CHP Genel Başkan Yardımcısı Onursal Adıgüzel, Türkiye’de tüm şehirlerde gündemin aynı olduğunu ifade ederken, “Gerçek gündem pandeminin faturasını vatandaşa ödeten iktidardır, açlık sınırının 2830 TL, asgari ücretin 2825 TL olmasıdır, iş bulamadığı için intihar eden işsizlerimiz, ‘artık dayanacak gücümüz gelmedi’ diyen esnaflarımız, yurtdışına gitmek için yanıp tutuşan gençlerimiz, yüzde 15’i aşılanan öğretmenlerimizdir.
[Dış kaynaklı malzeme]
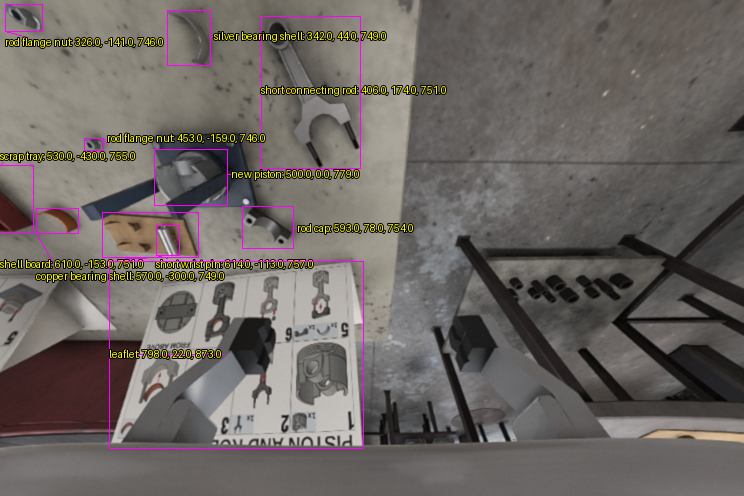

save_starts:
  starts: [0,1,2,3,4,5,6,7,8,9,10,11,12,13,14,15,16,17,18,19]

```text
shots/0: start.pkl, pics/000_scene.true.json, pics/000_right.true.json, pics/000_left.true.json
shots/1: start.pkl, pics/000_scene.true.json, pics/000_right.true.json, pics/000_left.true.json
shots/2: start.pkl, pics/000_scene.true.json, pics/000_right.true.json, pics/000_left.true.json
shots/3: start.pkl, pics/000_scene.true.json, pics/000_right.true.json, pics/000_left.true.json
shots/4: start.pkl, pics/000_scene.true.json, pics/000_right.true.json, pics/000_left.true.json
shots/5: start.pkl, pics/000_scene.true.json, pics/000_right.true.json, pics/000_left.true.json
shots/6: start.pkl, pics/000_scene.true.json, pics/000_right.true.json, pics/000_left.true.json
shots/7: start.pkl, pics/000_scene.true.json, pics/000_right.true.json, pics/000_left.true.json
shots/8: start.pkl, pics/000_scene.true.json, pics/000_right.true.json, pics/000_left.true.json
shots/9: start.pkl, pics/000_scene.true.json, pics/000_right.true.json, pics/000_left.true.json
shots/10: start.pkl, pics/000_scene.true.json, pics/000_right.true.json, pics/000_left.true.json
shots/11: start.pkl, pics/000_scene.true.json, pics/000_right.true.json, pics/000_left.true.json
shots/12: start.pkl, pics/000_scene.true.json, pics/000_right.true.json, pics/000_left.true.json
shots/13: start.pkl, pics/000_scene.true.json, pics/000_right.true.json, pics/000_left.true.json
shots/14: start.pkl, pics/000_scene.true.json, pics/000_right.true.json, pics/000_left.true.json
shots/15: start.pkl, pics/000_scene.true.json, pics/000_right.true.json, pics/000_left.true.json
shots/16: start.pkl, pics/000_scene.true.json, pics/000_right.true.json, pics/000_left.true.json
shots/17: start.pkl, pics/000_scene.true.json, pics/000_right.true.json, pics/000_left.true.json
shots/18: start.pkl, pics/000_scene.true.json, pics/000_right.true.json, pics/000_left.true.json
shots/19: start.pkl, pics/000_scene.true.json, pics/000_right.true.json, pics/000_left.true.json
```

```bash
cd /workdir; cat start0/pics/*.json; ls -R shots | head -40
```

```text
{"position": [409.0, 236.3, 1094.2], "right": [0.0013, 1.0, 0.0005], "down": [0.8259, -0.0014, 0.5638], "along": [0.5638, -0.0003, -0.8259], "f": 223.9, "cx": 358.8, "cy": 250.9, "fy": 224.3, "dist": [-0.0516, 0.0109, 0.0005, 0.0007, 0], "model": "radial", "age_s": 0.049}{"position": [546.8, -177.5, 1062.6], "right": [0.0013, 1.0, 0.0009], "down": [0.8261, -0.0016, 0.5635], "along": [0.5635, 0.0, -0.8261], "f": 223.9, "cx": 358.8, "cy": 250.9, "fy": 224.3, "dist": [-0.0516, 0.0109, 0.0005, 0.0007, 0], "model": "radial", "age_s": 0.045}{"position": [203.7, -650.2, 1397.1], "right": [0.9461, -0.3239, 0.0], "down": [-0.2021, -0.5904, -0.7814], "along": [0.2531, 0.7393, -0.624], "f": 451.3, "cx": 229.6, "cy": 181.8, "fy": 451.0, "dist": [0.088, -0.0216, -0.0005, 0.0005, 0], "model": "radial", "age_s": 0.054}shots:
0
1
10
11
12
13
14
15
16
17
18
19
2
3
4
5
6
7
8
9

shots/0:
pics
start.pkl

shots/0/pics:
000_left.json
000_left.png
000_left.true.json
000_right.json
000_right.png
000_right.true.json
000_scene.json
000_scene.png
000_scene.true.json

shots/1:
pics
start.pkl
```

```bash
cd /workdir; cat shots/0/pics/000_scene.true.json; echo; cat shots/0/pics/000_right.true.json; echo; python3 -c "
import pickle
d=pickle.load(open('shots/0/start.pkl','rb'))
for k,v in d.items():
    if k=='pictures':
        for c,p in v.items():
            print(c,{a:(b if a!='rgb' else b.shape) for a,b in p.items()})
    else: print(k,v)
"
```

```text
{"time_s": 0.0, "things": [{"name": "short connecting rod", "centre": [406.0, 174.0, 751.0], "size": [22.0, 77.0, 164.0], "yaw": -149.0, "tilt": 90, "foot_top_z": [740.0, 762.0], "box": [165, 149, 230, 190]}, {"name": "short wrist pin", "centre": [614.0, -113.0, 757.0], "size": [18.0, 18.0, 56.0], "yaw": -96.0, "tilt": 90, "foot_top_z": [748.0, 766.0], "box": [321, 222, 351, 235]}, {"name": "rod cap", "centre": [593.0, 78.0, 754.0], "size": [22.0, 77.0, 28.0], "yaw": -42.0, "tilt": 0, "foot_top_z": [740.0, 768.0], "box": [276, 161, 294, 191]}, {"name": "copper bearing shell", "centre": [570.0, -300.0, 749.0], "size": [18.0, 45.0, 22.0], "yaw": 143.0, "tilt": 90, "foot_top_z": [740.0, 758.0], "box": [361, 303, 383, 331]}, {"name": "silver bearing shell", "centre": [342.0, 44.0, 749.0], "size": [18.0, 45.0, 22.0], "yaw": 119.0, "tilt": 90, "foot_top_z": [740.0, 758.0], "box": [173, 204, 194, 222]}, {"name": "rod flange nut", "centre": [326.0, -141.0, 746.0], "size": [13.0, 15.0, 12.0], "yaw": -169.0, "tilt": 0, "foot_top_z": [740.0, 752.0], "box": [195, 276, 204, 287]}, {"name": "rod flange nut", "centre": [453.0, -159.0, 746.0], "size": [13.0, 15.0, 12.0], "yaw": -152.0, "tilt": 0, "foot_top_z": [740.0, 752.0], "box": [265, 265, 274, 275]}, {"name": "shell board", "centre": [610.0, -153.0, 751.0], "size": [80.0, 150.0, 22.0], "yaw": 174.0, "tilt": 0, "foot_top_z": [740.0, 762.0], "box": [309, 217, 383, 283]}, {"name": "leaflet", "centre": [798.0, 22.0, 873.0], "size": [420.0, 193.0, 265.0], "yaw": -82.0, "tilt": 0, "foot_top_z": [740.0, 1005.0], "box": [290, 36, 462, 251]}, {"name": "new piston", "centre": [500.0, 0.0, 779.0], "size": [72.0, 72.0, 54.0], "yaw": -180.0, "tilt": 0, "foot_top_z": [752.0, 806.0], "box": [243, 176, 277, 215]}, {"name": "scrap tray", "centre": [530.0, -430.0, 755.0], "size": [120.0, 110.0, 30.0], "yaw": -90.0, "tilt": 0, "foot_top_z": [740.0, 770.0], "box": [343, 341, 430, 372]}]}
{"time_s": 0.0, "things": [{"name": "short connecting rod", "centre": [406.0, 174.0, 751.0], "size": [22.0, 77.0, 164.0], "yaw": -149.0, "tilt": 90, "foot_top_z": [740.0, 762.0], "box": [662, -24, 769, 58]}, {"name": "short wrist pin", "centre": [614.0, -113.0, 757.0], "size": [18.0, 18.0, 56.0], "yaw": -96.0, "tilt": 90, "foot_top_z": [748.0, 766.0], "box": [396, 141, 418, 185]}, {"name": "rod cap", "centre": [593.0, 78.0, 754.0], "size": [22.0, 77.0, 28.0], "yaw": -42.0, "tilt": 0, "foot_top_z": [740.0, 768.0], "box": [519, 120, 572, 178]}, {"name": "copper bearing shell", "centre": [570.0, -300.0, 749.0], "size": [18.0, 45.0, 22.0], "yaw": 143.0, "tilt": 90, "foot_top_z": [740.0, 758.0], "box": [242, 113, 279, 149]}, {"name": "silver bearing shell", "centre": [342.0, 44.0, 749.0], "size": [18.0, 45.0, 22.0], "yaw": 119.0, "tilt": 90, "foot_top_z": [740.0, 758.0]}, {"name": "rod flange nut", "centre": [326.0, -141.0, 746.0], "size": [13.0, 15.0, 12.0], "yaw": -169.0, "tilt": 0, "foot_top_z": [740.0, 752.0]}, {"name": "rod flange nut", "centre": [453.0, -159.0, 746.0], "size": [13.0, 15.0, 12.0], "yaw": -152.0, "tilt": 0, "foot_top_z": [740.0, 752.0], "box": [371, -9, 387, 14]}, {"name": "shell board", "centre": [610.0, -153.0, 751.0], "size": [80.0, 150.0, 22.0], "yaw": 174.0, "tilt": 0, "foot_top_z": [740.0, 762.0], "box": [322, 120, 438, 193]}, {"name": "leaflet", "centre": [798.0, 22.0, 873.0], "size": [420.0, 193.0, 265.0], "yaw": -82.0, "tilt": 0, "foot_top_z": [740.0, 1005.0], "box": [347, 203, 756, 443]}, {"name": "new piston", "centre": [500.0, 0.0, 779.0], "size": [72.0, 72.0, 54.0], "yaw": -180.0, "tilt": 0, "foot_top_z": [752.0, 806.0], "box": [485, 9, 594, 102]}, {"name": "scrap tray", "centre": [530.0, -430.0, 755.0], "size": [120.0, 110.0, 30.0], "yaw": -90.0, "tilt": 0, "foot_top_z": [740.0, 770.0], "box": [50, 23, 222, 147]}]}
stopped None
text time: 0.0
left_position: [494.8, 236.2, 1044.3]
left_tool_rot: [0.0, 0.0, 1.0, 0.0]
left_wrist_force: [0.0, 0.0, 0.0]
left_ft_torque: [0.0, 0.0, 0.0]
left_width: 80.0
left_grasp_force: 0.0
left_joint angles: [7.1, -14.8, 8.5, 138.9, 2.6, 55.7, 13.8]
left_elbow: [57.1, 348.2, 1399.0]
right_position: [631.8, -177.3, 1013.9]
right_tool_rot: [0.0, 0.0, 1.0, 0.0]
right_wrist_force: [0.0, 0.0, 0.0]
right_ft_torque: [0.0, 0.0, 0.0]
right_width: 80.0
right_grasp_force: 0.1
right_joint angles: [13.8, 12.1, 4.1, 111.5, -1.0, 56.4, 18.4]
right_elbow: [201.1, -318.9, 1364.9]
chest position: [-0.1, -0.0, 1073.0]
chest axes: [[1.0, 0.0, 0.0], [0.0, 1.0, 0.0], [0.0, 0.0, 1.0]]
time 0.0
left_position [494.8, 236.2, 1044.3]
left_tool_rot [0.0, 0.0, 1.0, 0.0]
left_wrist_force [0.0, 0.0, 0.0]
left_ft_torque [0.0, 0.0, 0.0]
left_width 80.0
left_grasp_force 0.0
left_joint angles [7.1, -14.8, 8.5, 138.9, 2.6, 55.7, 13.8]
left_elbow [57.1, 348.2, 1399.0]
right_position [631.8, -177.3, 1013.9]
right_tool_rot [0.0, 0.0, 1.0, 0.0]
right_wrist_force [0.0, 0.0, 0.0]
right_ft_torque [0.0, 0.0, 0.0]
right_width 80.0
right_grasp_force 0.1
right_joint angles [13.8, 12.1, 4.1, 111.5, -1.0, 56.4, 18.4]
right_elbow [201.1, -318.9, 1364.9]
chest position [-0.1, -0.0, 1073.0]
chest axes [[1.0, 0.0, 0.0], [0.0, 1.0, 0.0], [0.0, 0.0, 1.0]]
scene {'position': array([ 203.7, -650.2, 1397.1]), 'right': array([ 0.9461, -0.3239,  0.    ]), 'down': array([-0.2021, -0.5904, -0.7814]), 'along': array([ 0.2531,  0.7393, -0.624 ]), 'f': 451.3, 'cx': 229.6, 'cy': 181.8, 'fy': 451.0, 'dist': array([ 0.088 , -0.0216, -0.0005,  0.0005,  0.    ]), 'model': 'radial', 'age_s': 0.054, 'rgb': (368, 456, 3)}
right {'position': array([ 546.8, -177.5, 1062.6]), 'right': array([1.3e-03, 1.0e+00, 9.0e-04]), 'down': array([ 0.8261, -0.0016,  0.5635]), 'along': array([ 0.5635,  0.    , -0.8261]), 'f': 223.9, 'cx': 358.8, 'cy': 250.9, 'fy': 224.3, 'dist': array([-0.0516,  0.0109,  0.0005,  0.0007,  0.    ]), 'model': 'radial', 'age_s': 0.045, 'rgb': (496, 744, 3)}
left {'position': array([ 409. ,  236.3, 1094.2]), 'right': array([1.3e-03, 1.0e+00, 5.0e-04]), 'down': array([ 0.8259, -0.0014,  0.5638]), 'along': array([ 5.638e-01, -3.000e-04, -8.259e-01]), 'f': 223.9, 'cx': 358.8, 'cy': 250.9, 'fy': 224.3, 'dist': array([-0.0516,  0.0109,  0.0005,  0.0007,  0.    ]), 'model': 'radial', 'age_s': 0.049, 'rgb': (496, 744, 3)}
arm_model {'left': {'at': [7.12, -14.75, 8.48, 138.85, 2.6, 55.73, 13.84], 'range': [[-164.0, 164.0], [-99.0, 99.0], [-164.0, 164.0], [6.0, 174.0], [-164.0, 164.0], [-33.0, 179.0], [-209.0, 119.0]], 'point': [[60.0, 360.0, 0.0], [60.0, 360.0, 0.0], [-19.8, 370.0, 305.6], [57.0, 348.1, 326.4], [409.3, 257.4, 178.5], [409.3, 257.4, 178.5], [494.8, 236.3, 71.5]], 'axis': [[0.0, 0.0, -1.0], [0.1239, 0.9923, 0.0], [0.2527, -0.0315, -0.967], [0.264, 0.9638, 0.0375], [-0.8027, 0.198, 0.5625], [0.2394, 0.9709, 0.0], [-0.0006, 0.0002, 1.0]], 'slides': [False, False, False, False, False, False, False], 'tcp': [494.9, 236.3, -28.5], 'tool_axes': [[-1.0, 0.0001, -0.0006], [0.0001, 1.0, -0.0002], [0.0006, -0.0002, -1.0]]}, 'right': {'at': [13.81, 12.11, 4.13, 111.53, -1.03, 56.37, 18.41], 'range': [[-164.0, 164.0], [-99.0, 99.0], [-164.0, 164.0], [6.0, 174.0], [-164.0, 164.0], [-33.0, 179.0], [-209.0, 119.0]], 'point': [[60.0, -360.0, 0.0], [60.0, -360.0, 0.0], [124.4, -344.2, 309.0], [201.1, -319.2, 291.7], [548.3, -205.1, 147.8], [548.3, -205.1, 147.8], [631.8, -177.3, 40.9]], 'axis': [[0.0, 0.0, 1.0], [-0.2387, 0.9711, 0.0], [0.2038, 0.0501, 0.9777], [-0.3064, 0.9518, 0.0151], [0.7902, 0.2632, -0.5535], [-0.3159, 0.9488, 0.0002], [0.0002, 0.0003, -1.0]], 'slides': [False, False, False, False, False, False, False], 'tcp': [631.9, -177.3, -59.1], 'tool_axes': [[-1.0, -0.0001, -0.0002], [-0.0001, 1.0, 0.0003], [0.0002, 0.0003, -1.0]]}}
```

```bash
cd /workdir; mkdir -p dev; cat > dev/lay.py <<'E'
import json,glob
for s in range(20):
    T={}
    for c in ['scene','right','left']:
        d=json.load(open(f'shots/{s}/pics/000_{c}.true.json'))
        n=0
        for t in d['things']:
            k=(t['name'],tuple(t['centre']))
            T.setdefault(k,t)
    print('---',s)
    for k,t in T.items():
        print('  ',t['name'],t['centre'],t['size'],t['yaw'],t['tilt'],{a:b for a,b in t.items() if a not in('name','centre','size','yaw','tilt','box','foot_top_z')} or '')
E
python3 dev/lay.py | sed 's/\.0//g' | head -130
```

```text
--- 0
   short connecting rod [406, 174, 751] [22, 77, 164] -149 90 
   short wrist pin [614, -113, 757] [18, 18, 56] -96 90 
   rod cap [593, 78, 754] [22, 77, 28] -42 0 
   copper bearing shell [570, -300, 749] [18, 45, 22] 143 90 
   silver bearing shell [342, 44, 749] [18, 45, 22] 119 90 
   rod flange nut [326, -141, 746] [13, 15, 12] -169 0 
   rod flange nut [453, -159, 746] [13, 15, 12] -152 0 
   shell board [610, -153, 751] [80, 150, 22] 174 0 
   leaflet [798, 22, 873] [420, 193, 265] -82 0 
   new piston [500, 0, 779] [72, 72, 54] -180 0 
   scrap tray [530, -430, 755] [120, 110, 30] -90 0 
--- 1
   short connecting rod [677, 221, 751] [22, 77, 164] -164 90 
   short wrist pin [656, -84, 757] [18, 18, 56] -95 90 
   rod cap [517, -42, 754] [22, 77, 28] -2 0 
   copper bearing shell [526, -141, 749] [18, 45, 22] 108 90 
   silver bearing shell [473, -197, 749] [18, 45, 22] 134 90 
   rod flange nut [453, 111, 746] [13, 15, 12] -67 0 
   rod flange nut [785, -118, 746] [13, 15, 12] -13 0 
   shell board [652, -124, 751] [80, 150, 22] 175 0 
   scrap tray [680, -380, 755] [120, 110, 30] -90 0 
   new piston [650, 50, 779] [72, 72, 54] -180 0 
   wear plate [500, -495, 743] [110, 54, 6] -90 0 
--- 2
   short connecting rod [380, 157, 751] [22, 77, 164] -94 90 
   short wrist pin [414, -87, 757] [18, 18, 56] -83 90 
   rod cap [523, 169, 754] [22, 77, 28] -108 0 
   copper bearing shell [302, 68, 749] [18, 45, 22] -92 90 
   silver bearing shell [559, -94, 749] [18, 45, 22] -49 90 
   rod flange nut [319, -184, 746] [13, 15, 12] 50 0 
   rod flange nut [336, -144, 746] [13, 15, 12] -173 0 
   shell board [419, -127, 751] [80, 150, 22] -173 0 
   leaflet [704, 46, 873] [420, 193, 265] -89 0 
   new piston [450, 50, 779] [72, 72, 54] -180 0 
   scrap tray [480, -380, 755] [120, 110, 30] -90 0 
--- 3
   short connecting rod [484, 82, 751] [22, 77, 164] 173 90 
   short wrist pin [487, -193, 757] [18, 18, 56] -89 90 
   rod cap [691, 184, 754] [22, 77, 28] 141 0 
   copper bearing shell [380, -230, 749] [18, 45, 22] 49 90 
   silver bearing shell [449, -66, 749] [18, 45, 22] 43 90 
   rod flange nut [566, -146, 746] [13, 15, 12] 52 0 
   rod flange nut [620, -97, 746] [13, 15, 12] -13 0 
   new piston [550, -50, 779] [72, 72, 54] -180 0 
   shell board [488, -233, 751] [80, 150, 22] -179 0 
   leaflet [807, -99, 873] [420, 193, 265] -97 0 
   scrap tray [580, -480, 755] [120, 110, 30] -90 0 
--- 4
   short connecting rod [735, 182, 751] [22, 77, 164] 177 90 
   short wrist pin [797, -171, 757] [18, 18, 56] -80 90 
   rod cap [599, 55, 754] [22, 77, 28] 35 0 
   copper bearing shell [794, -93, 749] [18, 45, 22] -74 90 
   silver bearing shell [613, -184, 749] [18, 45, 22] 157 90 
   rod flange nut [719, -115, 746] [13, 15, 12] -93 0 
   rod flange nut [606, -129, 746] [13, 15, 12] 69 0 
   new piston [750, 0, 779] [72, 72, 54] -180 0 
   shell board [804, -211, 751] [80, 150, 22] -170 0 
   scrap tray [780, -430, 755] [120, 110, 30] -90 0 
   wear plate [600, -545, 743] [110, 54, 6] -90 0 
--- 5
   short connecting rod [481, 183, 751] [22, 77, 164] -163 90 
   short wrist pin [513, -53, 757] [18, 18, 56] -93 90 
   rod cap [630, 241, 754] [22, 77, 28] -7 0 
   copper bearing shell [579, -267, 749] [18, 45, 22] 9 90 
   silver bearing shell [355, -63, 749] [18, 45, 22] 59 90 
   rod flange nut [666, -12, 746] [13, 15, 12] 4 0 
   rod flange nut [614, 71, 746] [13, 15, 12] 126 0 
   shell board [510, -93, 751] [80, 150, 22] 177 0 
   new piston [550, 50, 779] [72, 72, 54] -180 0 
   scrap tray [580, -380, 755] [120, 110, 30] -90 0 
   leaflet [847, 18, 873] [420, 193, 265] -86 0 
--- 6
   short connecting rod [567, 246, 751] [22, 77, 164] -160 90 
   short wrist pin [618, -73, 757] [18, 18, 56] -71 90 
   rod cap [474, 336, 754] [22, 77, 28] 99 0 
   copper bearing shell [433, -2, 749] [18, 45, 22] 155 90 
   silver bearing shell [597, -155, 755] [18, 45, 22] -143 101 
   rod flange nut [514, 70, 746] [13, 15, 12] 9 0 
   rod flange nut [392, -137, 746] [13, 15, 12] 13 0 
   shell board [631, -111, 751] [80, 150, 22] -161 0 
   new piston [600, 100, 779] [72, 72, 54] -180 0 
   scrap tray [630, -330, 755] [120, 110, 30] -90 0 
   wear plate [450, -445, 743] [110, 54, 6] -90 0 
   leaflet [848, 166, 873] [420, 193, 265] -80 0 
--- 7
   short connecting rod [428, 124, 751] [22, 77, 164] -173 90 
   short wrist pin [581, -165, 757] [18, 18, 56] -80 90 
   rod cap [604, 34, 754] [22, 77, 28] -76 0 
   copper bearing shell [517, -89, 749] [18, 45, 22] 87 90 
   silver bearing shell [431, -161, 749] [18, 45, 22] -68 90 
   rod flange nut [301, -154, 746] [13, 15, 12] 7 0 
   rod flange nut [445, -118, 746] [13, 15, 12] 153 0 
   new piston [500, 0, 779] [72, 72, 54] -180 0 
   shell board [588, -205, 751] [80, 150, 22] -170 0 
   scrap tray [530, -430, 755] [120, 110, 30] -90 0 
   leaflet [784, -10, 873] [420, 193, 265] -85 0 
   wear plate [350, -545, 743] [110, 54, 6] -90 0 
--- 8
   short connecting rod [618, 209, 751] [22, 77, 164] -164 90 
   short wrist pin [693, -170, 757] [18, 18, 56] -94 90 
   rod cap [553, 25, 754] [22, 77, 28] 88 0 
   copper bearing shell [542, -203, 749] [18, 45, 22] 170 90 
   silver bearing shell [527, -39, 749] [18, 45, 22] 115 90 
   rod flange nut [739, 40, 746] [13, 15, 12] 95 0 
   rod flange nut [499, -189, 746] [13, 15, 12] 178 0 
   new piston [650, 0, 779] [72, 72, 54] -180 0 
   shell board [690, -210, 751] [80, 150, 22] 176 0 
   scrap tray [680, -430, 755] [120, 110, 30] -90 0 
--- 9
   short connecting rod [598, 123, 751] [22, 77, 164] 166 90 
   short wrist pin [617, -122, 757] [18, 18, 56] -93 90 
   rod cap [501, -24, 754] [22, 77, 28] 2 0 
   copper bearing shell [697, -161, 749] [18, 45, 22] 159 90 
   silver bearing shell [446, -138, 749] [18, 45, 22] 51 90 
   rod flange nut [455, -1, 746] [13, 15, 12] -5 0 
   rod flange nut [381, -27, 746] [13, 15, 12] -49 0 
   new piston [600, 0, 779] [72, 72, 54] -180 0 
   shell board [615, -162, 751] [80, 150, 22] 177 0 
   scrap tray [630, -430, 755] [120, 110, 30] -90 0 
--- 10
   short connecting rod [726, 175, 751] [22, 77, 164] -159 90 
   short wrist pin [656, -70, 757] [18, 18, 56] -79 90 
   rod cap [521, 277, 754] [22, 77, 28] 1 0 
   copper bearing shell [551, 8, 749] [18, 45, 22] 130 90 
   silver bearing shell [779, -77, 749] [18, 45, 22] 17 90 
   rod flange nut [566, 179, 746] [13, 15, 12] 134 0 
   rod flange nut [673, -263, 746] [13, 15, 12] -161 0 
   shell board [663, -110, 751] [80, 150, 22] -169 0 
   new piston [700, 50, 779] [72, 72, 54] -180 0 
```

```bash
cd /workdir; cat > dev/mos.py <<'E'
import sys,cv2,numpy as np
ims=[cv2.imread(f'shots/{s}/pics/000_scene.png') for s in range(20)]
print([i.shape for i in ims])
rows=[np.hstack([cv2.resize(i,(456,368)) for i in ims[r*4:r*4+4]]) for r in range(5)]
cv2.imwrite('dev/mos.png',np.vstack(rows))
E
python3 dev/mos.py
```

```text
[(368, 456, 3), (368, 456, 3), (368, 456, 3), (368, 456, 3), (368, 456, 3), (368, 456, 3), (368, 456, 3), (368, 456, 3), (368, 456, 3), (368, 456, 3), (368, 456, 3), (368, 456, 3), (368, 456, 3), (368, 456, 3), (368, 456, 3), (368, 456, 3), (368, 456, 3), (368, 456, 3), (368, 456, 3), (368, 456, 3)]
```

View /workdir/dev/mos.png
Ama Bakanlara baktığımızda, sadece turizm sektörü ve turistleri düşünen bir anlayış var” dedi.
Koronavirüse karşı alınan önlemler kapsamında aylardır esnafın kepenk kaldıramadığına dikkat çeken Adıgüzel, “İktidar ise lebalep kongreleriyle övünüyor. İstanbul’un fethini kutlarken Gençlik ve Spor Bakanlığı Boğaz’da eğlenceli kutlama yaptı ama vatandaşa ve esnafa evde kal çağrıları yapılıyor. Almanya milli gelirin yüzde 11’ini pandemi yardımlarına harcadı ama Türkiye yüzde 1,9’unu pandemi yardımına ayırdı. CHP olarak defalarca çözümü anlattık. Hibelerin önemini, kira desteğini, vergilerin alınmaması gerektiğini anlattık. Türkiye’de kasa boş, 5’li çeteyi 19 yıldır doyuramayan iktidar, vatandaşın 128 milyar dolarını da eritti” diye konuştu.